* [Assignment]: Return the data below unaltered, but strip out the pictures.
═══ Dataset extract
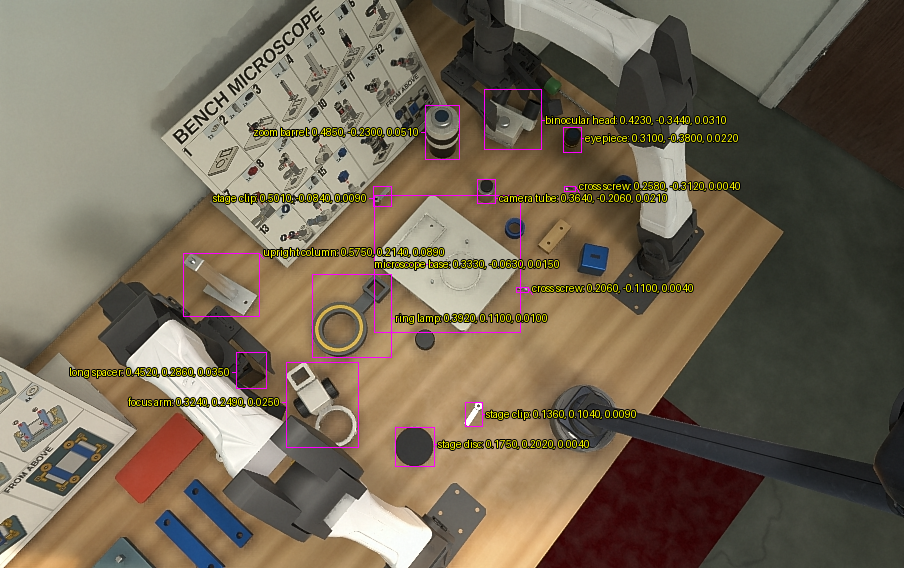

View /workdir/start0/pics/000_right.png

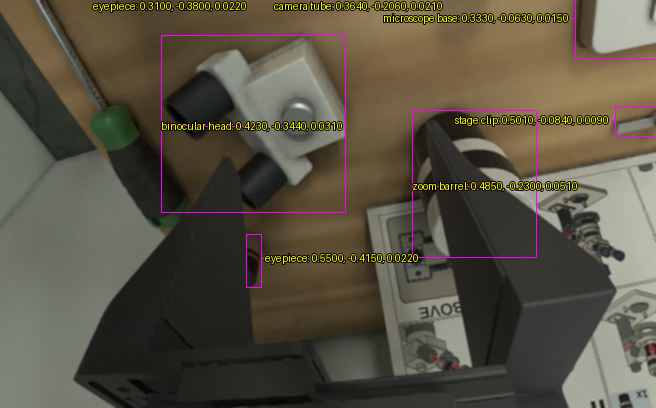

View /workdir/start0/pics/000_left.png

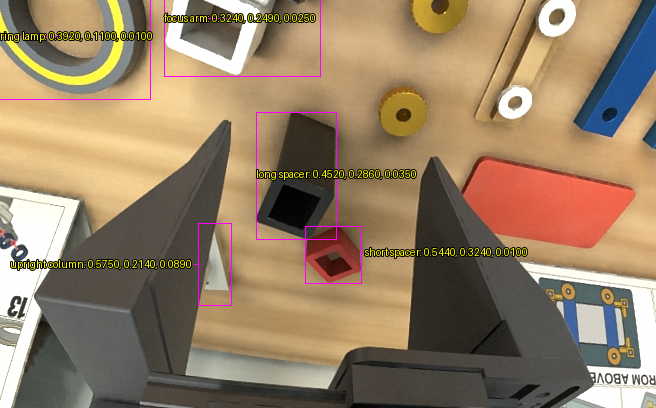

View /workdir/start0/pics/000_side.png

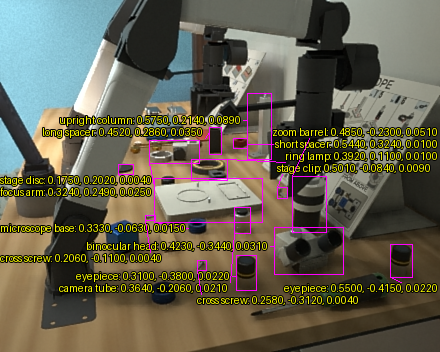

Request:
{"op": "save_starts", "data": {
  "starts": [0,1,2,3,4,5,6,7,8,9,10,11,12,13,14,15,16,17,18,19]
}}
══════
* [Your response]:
View /workdir/start0/pics/000_right.png


View /workdir/start0/pics/000_left.png


View /workdir/start0/pics/000_side.png


Request:
{"op": "save_starts", "data": {
  "starts": [0,1,2,3,4,5,6,7,8,9,10,11,12,13,14,15,16,17,18,19]
}}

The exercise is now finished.